Aah, alweer hoofdpijn! Dan maar even een aspirientje. Toch handig dat er zoiets in het medicijnkastje ligt, klaar om te gebruiken. Toch is het eigenlijk wel gek, dat je zomaar ‘pijn’ uit kunt schakelen, want dat is toch eigenlijk een manier van je lichaam om te zeggen dat er iets niet goed gaat? Hoe werkt zoiets als aspirine nou…

Wat is aspirine?

Aspirine (acetyisalicylzuur) wordt bereid uit salicylzuur (de systematische naam is 2-hydroxybenzeencarbonzuur) en azijnzuur-anhydride, twee chemische stoffen. Natuurlijke aspirine bestaat al heel lang en komt bijvoorbeeld voor in wilgenbast en de Grieken maakten daar al dankbaar gebruik van. Aspirine, zoals wij die kennen, wordt al meer dan 90 jaar door miljarden mensen over de hele wereld gebruikt.

Wat is de functie van aspirine?

Aspirine is niet alleen een pijnstillend middel (analgeticum), maar het heeft ook nog andere positieve effecten op ons lichaam. Het verminderd de kans op hart- en vaatziekten en helpt tegen koorts en ontstekingen. Verwacht wordt dat aspirine ook een kankerremmende werking heeft, maar hier wordt nog veel aan onderzocht.

Hoe werkt aspirine?

Aspirine remt de aanmaak van prostaglandines. Het enzym dat prostaglandines maakt (cyclooxygenase) word namelijk uitgeschakeld. Prostaglandines zijn chemische stoffen die verantwoordelijk zijn voor een groot aantal processen. Ze hebben bijvoorbeeld te maken met het stimuleren van pijnprikkels, verwijding en vernauwing van bloedvaten, je lichaamstemperatuur en nog een heleboel ander dingen.

Als je pijn hebt, maken cellen in het weefsel waar de pijn vandaan komt stofjes (onder invloed van cytokinen en mitogenen), die de zenuwuiteinden prikkelen waardoor een elektrisch signaal ontstaat. Prostaglandines zijn nodig om het signaal door te sturen naar je hersenen, zodat je pijn bewust wordt. Doordat de aspirine de aanmaak van prostaglandines remt, worden ook de pijnprikkels niet meer doorgegeven aan je hersenen en voel je de pijn dus niet.

Doordat prostaglandines bij bijvoorbeeld een infectie ook verantwoordelijk is voor de ontstekingsreactie, waarbij de lichaamstemperatuur oploopt, werkt de aspirine ook koortsverlagend. Aspirine gaat dan namelijk ook die ontstekingsreactie tegen door te zorgen dat er weinig prostaglandines zijn. Te veel aspirine is natuurlijk ook niet goed, omdat er door de afwezigheid van prostaglandines ook processen worden tegengehouden die nodig zijn in het lichaam.

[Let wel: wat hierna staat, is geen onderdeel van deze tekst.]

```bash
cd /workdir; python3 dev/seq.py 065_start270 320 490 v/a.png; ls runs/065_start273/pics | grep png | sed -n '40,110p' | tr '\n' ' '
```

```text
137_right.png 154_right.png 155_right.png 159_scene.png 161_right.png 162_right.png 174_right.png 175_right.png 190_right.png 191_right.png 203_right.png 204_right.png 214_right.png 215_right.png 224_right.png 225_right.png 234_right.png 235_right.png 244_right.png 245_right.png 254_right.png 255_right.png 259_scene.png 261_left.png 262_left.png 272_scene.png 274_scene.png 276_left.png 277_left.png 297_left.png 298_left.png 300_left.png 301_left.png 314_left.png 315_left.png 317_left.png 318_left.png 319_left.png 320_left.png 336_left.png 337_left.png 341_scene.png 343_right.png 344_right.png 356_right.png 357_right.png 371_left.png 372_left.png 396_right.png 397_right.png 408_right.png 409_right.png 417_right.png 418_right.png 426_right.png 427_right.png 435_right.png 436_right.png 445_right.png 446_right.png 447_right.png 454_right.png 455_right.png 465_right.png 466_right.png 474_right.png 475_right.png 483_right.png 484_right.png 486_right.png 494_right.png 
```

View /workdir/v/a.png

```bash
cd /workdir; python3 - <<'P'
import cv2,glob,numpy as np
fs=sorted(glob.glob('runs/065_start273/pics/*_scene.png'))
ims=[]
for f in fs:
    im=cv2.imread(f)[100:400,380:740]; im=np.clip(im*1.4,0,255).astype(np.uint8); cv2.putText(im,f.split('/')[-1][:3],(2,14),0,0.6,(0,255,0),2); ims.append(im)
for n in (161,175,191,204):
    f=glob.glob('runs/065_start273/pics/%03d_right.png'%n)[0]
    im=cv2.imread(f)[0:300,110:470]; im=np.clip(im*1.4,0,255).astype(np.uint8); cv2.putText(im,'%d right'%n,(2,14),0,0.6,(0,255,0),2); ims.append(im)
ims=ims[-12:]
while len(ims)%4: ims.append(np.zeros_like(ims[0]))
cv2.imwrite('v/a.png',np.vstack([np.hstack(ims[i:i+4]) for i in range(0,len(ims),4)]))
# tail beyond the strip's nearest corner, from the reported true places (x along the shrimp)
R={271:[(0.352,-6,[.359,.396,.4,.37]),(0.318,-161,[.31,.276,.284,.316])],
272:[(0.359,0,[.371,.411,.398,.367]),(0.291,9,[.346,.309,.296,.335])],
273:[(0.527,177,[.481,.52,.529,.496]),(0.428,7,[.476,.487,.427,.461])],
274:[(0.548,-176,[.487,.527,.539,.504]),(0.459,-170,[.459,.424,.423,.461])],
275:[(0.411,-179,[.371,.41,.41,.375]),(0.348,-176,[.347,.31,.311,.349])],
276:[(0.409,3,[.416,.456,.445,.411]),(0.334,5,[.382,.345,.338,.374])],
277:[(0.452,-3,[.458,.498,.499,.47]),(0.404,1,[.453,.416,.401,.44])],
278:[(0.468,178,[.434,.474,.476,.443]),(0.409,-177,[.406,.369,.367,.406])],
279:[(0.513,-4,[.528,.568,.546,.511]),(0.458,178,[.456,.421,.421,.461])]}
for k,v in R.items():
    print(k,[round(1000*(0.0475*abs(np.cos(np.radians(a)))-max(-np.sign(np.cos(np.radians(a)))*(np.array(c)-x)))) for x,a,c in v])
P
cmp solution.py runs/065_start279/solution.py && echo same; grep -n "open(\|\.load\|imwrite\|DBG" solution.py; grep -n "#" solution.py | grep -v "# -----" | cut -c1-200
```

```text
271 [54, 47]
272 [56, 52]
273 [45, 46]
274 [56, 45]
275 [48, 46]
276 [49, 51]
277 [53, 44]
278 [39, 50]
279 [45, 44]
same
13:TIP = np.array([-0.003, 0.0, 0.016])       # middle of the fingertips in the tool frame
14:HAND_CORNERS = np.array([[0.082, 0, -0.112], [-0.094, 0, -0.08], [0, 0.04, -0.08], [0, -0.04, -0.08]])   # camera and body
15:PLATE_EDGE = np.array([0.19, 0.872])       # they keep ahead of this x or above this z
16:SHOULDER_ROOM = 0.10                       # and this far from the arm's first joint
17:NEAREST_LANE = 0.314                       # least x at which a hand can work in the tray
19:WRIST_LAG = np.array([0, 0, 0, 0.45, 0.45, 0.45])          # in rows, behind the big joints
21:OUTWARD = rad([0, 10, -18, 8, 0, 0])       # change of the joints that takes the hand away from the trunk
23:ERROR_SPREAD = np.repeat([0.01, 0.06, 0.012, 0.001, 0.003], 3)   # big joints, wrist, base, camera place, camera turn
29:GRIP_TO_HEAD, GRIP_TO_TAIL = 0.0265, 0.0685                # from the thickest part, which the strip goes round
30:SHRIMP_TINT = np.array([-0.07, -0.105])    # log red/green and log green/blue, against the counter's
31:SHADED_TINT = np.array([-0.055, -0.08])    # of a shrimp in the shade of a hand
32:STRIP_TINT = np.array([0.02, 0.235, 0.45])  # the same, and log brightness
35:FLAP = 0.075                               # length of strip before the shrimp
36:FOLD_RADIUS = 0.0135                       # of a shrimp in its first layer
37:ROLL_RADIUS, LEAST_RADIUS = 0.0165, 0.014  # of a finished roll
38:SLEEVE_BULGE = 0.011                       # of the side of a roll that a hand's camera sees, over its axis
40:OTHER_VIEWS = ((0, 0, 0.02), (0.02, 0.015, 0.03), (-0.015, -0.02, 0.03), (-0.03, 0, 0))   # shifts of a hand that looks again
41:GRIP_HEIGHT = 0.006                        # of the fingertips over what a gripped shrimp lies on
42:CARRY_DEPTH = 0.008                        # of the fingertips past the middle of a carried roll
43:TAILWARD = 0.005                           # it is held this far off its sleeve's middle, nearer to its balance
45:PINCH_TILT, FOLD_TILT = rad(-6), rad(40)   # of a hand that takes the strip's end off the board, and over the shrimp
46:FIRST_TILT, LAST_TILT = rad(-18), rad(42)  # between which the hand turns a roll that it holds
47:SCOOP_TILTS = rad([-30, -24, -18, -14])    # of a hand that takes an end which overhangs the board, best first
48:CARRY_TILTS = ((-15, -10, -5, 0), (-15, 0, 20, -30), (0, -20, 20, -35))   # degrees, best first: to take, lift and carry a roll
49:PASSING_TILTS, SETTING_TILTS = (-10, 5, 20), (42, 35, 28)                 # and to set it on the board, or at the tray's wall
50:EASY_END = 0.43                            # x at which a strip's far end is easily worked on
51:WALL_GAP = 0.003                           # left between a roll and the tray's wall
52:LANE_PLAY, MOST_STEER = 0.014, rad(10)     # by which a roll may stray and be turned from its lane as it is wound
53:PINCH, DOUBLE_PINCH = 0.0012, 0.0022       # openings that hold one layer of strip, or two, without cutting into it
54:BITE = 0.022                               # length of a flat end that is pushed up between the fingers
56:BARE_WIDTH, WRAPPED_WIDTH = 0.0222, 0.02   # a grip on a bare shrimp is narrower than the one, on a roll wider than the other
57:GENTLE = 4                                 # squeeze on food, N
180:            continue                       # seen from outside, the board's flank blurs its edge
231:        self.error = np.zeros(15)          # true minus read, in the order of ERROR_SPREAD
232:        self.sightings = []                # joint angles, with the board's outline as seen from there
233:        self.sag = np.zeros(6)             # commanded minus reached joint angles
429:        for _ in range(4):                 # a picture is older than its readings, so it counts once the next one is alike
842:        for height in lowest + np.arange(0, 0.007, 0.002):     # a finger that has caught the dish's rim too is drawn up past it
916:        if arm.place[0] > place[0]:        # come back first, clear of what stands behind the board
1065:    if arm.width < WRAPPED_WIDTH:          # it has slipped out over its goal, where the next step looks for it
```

Aspirine helpt, zoals bovenaan gezegd, ook tegen hart- en vaatziekten. Hart – en vaatziekten zijn vaak het gevolg van bloedklontjes en omdat aspirine antistollend werkt (door weer prostaglandines uit te schakelen, die verantwoordelijk zijn voor stollingsprocessen), heb je daar dan minder last van.